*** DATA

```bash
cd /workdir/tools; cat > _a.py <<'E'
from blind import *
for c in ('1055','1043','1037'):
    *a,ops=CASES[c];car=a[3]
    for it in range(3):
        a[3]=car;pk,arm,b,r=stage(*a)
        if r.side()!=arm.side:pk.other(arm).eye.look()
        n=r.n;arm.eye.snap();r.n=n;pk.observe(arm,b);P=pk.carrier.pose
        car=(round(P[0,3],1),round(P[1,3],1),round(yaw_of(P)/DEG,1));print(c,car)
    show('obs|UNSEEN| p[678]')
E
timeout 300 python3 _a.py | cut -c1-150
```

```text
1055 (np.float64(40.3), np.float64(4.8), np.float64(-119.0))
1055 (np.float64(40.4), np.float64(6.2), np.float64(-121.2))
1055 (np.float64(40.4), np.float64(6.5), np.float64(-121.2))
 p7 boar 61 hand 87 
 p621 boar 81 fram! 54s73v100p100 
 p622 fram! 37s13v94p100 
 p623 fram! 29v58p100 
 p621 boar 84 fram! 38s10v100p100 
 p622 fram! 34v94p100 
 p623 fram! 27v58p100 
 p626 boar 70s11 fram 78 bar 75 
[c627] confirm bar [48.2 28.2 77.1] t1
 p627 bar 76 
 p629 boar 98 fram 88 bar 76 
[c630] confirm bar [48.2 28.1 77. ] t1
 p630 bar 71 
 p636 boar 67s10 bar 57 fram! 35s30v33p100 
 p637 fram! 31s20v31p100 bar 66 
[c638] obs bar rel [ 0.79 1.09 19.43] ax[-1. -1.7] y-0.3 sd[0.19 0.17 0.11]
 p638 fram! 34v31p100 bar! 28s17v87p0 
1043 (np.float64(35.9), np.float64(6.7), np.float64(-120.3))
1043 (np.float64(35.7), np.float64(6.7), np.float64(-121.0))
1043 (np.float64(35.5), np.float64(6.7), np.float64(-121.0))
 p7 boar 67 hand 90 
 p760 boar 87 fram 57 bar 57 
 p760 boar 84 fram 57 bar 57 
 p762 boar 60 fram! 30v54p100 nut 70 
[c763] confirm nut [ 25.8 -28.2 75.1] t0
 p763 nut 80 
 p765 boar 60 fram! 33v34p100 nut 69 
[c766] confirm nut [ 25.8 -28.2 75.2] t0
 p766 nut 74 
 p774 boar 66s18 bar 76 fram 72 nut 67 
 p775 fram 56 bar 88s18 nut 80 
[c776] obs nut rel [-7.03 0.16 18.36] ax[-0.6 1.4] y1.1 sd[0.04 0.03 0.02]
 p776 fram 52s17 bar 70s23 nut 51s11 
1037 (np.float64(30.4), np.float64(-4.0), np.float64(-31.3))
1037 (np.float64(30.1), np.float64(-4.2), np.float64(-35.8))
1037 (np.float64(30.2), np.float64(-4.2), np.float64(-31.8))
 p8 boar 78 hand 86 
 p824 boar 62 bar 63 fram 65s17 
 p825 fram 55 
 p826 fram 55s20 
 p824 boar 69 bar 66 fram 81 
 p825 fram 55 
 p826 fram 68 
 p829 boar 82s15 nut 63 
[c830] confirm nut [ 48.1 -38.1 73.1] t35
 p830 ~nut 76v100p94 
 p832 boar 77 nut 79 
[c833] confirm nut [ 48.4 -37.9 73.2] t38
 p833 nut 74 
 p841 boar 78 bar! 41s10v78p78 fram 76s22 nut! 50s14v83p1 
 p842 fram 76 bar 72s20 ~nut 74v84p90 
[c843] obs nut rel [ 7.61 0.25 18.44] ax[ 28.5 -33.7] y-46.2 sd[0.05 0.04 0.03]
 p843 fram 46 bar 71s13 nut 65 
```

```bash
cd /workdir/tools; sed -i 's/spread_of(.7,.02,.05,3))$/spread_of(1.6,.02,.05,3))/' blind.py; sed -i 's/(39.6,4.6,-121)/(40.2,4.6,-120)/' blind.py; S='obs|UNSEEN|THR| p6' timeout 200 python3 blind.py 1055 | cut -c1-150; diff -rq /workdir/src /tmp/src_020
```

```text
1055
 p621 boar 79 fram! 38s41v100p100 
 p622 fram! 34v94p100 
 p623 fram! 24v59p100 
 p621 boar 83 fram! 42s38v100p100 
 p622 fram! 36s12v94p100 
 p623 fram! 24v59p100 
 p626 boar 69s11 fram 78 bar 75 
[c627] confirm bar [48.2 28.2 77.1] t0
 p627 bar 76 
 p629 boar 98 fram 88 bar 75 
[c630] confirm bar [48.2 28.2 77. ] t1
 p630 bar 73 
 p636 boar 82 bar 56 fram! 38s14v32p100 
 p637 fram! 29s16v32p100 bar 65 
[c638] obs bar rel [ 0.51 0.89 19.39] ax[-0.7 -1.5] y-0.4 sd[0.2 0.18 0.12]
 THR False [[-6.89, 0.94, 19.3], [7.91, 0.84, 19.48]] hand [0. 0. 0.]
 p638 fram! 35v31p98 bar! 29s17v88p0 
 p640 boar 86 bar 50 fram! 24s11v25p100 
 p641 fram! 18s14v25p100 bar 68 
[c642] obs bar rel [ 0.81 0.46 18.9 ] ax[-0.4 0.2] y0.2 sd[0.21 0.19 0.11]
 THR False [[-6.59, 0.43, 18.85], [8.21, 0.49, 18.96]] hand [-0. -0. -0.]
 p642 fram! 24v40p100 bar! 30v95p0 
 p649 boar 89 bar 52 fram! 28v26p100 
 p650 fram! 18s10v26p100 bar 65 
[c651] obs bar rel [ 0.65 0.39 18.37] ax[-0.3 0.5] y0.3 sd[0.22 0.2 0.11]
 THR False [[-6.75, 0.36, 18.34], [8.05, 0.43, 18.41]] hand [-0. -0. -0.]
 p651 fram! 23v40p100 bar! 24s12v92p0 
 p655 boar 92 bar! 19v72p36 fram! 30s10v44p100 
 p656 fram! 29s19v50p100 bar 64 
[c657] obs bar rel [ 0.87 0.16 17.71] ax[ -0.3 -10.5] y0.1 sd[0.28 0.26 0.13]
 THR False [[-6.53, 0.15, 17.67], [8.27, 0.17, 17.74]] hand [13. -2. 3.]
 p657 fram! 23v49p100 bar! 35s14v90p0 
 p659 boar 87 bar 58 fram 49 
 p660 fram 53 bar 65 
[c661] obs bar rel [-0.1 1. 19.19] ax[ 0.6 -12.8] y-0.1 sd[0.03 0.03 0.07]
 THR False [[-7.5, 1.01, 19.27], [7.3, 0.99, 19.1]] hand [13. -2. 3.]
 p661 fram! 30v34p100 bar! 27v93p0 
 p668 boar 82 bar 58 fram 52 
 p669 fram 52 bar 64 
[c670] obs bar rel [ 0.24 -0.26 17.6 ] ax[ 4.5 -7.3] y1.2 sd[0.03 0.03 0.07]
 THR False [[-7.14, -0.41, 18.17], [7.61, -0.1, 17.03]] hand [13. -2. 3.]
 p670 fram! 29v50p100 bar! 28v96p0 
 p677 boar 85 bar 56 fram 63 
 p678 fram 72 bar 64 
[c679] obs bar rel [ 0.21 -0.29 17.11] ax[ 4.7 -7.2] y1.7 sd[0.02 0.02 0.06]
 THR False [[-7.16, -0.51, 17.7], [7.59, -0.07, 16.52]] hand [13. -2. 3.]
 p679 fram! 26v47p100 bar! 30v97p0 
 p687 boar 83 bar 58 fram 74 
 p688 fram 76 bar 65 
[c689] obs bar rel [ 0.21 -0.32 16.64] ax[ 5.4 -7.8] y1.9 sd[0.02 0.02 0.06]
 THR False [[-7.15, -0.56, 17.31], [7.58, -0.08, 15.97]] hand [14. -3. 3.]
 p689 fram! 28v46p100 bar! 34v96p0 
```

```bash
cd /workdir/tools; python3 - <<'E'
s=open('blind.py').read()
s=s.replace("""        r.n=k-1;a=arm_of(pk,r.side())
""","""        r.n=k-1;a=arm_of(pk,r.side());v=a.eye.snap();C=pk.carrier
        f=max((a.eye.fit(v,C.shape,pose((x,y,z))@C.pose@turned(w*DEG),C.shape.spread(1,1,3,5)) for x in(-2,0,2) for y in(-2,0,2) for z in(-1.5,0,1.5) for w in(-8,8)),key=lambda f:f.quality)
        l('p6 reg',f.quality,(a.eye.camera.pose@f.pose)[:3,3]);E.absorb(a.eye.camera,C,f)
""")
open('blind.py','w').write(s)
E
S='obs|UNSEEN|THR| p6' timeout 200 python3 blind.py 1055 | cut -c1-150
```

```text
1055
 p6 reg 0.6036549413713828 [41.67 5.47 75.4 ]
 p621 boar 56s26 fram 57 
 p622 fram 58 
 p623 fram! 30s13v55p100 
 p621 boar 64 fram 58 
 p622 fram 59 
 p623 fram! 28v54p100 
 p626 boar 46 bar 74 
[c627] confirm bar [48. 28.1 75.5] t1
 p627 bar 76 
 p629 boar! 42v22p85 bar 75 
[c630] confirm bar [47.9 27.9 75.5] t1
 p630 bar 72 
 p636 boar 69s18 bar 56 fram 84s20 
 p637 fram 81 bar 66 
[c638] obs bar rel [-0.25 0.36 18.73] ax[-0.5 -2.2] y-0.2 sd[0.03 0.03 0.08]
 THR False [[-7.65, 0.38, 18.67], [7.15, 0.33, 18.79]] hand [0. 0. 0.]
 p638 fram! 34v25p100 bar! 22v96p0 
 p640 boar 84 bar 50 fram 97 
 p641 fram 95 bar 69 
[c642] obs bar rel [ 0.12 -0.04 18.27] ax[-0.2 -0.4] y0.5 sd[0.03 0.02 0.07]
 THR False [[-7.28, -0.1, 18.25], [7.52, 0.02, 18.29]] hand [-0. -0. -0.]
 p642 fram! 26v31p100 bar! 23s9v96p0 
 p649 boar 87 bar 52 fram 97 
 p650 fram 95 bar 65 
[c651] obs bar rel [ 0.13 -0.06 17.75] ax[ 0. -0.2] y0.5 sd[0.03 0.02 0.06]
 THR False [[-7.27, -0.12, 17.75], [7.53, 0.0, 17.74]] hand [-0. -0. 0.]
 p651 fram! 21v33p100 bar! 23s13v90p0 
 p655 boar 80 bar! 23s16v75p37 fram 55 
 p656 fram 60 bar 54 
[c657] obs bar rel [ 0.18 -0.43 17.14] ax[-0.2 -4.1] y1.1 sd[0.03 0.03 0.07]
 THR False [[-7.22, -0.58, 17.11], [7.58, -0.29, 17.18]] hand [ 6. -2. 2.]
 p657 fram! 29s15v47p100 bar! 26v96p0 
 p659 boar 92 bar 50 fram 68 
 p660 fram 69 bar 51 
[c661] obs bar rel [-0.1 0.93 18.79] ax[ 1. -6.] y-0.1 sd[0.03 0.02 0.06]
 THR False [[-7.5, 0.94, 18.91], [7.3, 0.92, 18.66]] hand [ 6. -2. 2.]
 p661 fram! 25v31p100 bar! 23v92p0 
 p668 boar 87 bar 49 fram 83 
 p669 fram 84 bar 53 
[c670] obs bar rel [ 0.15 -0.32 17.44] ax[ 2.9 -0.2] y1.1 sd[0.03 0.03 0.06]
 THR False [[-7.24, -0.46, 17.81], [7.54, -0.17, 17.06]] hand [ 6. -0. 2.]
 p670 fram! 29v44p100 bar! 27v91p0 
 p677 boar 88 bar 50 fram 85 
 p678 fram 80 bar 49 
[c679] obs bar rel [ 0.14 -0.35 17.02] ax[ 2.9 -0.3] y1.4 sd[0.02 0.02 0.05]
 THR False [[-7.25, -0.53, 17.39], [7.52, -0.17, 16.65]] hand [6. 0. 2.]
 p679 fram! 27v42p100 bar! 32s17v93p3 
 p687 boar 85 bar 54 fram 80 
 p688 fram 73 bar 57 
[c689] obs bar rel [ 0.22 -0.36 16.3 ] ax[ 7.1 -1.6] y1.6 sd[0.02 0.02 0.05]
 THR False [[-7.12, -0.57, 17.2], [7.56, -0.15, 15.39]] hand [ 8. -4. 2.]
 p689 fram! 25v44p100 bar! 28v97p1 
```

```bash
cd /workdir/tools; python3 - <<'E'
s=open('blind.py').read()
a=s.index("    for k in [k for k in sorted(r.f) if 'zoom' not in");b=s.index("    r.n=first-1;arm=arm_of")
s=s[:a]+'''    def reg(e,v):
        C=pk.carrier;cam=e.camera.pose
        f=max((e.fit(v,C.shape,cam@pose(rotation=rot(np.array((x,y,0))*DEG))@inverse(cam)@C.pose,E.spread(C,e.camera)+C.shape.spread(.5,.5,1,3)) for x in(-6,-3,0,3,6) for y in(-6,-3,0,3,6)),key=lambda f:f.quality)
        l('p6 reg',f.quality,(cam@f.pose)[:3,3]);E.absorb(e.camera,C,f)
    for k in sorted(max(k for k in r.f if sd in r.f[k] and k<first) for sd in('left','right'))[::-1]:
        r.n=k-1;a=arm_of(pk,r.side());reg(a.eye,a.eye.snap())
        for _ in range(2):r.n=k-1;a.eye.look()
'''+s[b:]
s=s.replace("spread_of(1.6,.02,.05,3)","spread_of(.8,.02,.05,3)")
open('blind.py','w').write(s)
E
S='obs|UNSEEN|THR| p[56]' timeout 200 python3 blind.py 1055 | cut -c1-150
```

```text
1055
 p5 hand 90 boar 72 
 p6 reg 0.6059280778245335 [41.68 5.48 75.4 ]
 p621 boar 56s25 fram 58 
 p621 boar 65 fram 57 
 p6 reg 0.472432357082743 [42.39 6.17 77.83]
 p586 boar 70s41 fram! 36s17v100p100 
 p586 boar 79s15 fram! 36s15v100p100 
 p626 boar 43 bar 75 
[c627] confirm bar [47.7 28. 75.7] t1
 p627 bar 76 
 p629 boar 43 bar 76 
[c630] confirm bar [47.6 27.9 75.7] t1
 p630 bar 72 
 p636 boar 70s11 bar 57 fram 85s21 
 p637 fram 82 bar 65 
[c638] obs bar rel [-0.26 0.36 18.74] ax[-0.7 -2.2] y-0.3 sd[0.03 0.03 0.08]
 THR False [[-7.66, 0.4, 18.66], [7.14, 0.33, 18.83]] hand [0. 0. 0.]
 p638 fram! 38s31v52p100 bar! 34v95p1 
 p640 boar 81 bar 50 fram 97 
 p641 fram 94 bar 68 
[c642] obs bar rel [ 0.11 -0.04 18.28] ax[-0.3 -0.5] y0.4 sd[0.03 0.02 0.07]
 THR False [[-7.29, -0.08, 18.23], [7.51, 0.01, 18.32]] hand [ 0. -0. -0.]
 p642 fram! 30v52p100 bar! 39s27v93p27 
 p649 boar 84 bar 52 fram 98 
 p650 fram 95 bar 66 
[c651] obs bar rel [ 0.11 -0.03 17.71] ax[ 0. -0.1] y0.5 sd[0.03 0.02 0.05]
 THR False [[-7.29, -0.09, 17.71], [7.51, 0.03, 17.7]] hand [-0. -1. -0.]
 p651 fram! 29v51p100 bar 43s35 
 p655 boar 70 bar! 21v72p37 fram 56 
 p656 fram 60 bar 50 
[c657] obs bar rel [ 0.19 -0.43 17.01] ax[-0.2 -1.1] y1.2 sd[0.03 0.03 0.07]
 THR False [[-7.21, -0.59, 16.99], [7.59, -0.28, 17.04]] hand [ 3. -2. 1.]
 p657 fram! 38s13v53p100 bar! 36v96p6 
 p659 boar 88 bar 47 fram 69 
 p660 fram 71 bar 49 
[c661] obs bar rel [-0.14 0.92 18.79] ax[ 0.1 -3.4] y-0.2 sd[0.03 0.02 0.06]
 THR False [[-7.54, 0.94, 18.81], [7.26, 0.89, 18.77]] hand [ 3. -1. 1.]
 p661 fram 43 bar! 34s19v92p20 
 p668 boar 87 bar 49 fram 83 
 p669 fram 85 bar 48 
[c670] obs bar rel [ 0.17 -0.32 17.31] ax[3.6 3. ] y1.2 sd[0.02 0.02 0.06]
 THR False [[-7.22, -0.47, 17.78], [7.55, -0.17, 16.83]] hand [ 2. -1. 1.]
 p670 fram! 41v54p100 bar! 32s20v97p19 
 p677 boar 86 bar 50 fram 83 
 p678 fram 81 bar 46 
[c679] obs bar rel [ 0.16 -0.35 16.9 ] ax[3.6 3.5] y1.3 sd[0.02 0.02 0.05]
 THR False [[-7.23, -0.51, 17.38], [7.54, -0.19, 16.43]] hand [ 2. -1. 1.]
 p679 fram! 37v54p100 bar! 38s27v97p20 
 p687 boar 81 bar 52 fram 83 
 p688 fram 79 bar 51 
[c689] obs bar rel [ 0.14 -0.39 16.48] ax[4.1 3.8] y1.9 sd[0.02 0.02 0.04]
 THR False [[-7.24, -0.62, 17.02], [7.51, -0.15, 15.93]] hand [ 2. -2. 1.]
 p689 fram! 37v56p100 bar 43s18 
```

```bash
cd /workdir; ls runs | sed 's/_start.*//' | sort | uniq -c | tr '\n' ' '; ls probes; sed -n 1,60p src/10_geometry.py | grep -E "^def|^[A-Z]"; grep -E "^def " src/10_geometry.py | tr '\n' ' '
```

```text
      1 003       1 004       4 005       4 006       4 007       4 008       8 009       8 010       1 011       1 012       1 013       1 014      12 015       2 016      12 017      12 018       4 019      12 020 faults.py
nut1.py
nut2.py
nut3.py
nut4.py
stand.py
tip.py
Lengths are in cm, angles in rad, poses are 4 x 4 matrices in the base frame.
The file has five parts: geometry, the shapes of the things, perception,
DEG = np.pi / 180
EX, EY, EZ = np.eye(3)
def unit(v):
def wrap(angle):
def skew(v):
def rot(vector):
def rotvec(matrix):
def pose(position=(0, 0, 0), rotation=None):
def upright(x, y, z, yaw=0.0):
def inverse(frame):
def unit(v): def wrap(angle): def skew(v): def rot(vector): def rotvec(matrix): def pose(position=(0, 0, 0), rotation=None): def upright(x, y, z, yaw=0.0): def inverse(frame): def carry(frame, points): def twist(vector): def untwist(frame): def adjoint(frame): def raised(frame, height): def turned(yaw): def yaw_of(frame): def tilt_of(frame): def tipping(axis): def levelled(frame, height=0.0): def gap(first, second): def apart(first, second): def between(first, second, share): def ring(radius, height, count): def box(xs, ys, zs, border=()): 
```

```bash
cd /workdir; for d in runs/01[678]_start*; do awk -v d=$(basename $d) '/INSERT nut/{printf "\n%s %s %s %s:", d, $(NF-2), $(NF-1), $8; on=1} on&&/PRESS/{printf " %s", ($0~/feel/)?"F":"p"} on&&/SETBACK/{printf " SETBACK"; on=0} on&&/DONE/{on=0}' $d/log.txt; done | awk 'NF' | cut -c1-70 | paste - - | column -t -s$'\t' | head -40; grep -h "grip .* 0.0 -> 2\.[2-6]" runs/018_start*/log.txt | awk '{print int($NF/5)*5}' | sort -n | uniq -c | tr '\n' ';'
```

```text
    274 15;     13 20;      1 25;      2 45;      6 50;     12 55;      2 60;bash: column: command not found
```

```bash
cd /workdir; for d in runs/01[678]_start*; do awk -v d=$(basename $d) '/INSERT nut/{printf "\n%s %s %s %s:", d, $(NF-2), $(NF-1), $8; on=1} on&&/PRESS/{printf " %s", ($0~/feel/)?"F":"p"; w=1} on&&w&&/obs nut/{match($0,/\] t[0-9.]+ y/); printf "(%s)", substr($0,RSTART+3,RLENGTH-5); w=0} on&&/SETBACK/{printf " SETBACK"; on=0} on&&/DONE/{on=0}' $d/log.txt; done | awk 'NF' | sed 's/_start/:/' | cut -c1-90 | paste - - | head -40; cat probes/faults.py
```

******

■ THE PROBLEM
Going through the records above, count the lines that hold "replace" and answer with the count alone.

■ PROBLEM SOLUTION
2